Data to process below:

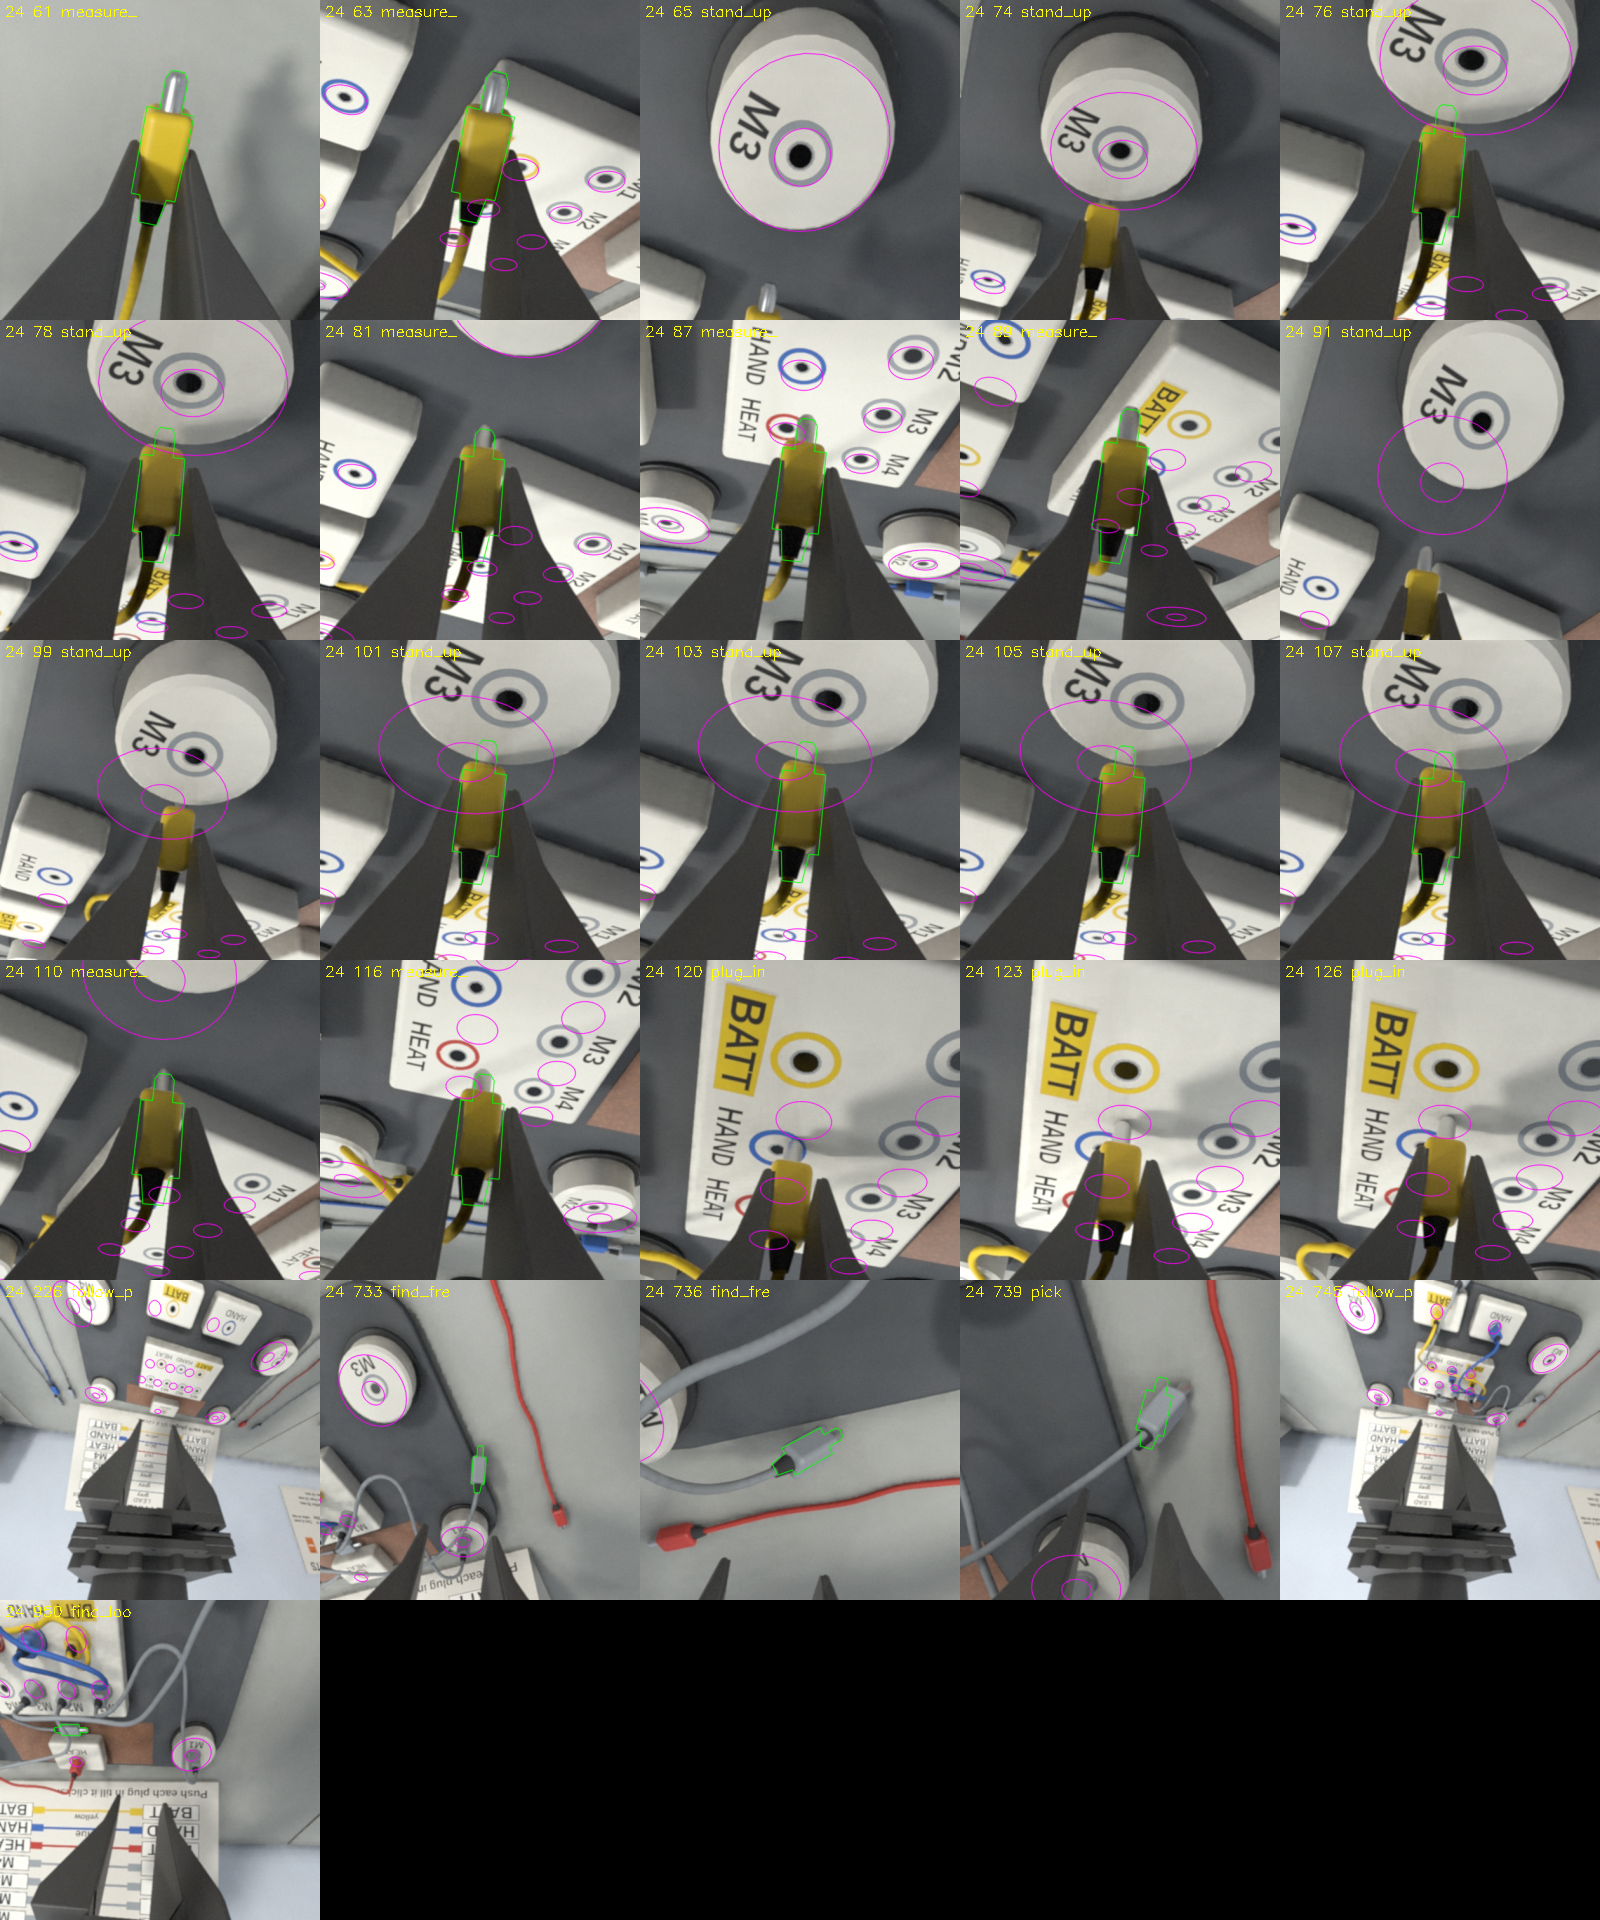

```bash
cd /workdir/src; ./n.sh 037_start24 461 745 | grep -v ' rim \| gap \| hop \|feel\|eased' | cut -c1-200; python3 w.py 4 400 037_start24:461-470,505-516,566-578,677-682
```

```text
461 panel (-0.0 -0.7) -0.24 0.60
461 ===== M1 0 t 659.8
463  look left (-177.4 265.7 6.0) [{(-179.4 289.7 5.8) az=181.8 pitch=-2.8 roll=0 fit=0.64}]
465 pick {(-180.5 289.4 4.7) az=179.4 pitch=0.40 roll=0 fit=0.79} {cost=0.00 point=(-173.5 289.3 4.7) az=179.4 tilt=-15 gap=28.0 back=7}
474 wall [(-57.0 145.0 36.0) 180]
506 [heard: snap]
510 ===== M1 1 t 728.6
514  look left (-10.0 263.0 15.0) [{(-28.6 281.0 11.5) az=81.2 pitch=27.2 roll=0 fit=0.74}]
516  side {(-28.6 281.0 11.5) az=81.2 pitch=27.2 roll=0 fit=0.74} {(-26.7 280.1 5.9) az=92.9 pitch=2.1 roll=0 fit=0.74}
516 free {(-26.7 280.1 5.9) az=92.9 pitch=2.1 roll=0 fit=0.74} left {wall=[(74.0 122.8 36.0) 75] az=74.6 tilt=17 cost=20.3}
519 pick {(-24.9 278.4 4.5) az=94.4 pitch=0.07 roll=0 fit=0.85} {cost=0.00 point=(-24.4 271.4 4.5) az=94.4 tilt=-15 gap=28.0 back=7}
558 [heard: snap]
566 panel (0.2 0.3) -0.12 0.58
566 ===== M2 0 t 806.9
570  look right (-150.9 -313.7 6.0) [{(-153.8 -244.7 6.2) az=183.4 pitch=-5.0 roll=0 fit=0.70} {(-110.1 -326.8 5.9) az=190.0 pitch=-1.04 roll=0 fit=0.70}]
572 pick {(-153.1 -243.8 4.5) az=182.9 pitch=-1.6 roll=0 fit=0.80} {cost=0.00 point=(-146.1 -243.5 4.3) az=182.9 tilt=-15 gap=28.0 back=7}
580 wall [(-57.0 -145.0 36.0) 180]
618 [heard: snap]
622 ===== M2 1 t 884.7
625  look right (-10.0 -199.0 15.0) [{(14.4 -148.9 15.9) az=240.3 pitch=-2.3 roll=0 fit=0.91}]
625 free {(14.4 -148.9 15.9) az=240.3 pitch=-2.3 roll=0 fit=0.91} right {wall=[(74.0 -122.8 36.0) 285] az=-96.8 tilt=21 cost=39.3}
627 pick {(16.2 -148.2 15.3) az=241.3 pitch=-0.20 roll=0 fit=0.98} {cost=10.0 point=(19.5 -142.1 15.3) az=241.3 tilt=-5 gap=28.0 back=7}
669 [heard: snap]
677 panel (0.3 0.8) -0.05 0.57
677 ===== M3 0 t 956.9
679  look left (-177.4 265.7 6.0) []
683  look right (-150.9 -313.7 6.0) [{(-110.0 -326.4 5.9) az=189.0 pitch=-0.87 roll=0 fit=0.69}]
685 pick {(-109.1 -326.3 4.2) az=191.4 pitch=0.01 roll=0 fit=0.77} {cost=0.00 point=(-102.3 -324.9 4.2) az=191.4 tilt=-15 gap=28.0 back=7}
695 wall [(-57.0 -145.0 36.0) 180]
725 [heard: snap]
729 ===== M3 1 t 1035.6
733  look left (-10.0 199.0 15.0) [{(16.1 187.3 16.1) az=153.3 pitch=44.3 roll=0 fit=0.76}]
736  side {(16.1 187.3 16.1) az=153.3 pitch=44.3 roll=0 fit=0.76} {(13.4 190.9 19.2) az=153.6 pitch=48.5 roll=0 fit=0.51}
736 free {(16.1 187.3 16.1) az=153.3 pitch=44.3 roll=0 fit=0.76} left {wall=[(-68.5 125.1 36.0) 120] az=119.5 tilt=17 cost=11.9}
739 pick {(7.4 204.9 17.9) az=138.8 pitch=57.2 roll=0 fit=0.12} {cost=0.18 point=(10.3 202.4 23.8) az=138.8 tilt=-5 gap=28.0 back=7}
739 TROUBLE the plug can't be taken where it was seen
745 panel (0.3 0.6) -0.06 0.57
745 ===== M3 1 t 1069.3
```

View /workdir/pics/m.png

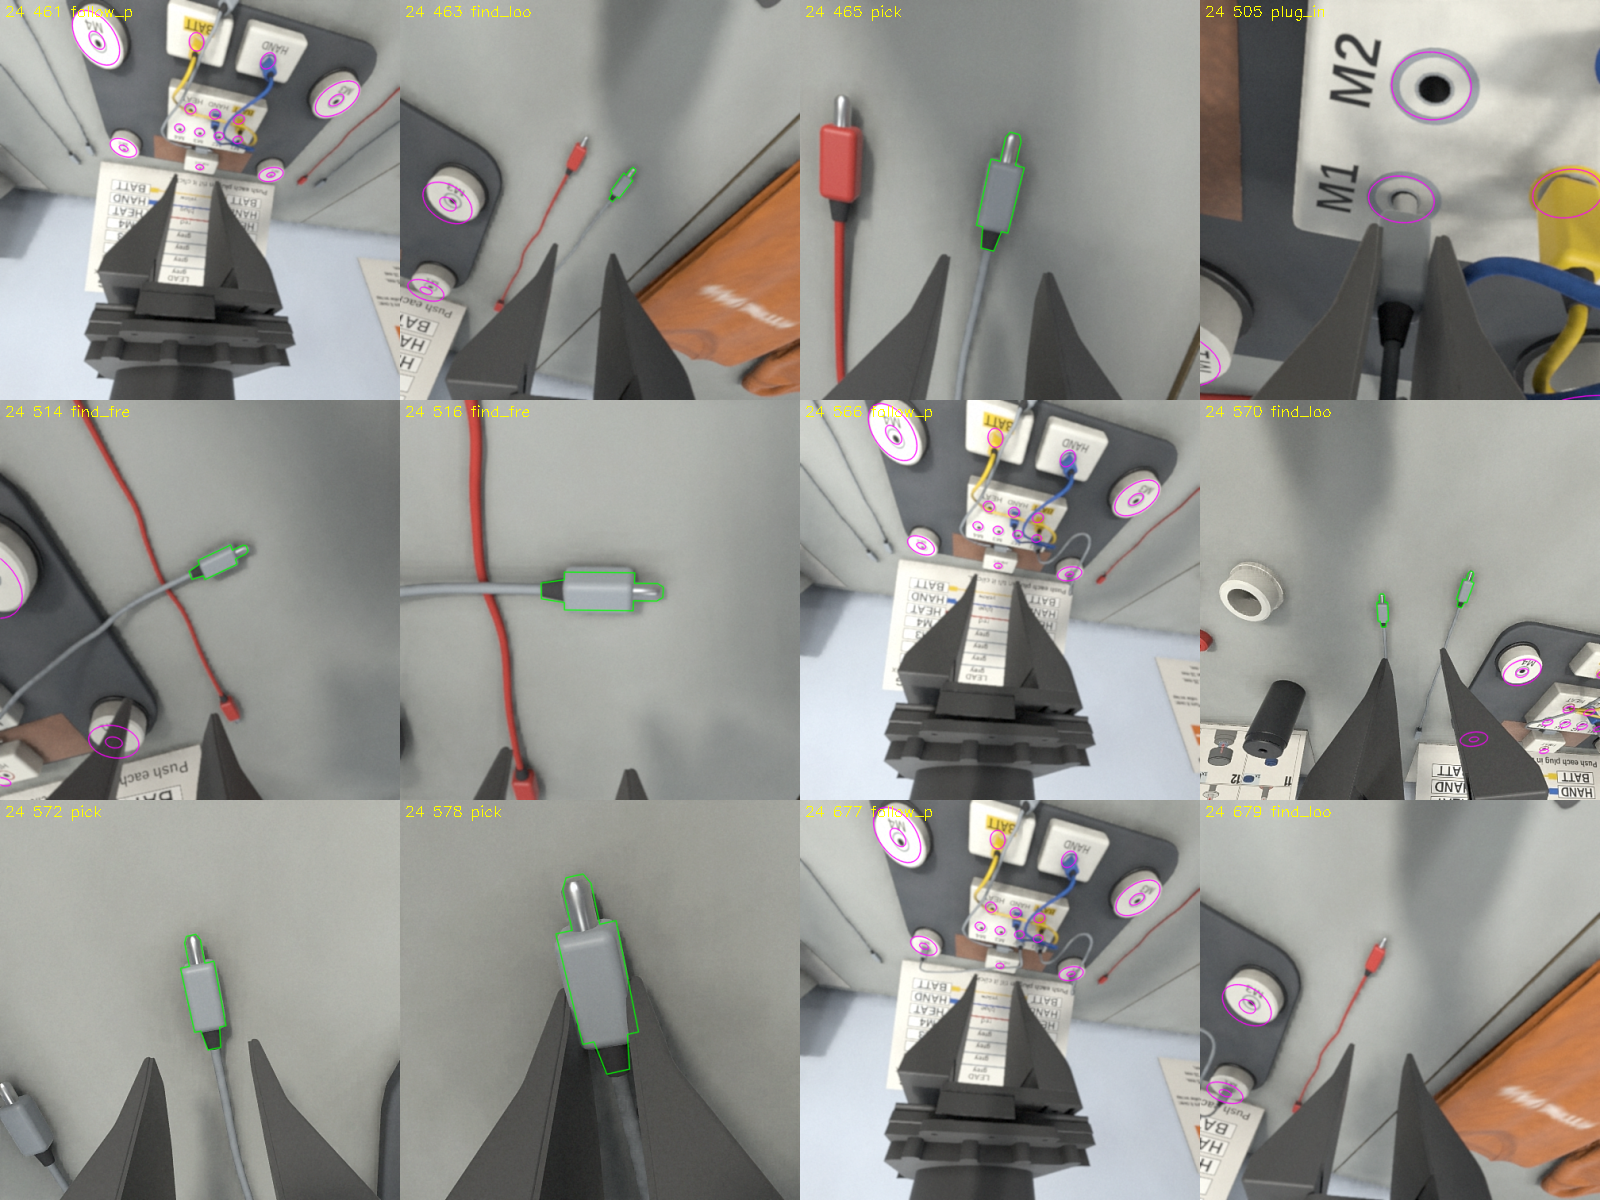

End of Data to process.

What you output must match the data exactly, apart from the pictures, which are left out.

```bash
cd /workdir/src; ./n.sh 037_start24 461 745 | grep -v ' rim \| gap \| hop \|feel\|eased' | cut -c1-200; python3 w.py 4 400 037_start24:461-470,505-516,566-578,677-682
```

```text
461 panel (-0.0 -0.7) -0.24 0.60
461 ===== M1 0 t 659.8
463  look left (-177.4 265.7 6.0) [{(-179.4 289.7 5.8) az=181.8 pitch=-2.8 roll=0 fit=0.64}]
465 pick {(-180.5 289.4 4.7) az=179.4 pitch=0.40 roll=0 fit=0.79} {cost=0.00 point=(-173.5 289.3 4.7) az=179.4 tilt=-15 gap=28.0 back=7}
474 wall [(-57.0 145.0 36.0) 180]
506 [heard: snap]
510 ===== M1 1 t 728.6
514  look left (-10.0 263.0 15.0) [{(-28.6 281.0 11.5) az=81.2 pitch=27.2 roll=0 fit=0.74}]
516  side {(-28.6 281.0 11.5) az=81.2 pitch=27.2 roll=0 fit=0.74} {(-26.7 280.1 5.9) az=92.9 pitch=2.1 roll=0 fit=0.74}
516 free {(-26.7 280.1 5.9) az=92.9 pitch=2.1 roll=0 fit=0.74} left {wall=[(74.0 122.8 36.0) 75] az=74.6 tilt=17 cost=20.3}
519 pick {(-24.9 278.4 4.5) az=94.4 pitch=0.07 roll=0 fit=0.85} {cost=0.00 point=(-24.4 271.4 4.5) az=94.4 tilt=-15 gap=28.0 back=7}
558 [heard: snap]
566 panel (0.2 0.3) -0.12 0.58
566 ===== M2 0 t 806.9
570  look right (-150.9 -313.7 6.0) [{(-153.8 -244.7 6.2) az=183.4 pitch=-5.0 roll=0 fit=0.70} {(-110.1 -326.8 5.9) az=190.0 pitch=-1.04 roll=0 fit=0.70}]
572 pick {(-153.1 -243.8 4.5) az=182.9 pitch=-1.6 roll=0 fit=0.80} {cost=0.00 point=(-146.1 -243.5 4.3) az=182.9 tilt=-15 gap=28.0 back=7}
580 wall [(-57.0 -145.0 36.0) 180]
618 [heard: snap]
622 ===== M2 1 t 884.7
625  look right (-10.0 -199.0 15.0) [{(14.4 -148.9 15.9) az=240.3 pitch=-2.3 roll=0 fit=0.91}]
625 free {(14.4 -148.9 15.9) az=240.3 pitch=-2.3 roll=0 fit=0.91} right {wall=[(74.0 -122.8 36.0) 285] az=-96.8 tilt=21 cost=39.3}
627 pick {(16.2 -148.2 15.3) az=241.3 pitch=-0.20 roll=0 fit=0.98} {cost=10.0 point=(19.5 -142.1 15.3) az=241.3 tilt=-5 gap=28.0 back=7}
669 [heard: snap]
677 panel (0.3 0.8) -0.05 0.57
677 ===== M3 0 t 956.9
679  look left (-177.4 265.7 6.0) []
683  look right (-150.9 -313.7 6.0) [{(-110.0 -326.4 5.9) az=189.0 pitch=-0.87 roll=0 fit=0.69}]
685 pick {(-109.1 -326.3 4.2) az=191.4 pitch=0.01 roll=0 fit=0.77} {cost=0.00 point=(-102.3 -324.9 4.2) az=191.4 tilt=-15 gap=28.0 back=7}
695 wall [(-57.0 -145.0 36.0) 180]
725 [heard: snap]
729 ===== M3 1 t 1035.6
733  look left (-10.0 199.0 15.0) [{(16.1 187.3 16.1) az=153.3 pitch=44.3 roll=0 fit=0.76}]
736  side {(16.1 187.3 16.1) az=153.3 pitch=44.3 roll=0 fit=0.76} {(13.4 190.9 19.2) az=153.6 pitch=48.5 roll=0 fit=0.51}
736 free {(16.1 187.3 16.1) az=153.3 pitch=44.3 roll=0 fit=0.76} left {wall=[(-68.5 125.1 36.0) 120] az=119.5 tilt=17 cost=11.9}
739 pick {(7.4 204.9 17.9) az=138.8 pitch=57.2 roll=0 fit=0.12} {cost=0.18 point=(10.3 202.4 23.8) az=138.8 tilt=-5 gap=28.0 back=7}
739 TROUBLE the plug can't be taken where it was seen
745 panel (0.3 0.6) -0.06 0.57
745 ===== M3 1 t 1069.3
```

View /workdir/pics/m.png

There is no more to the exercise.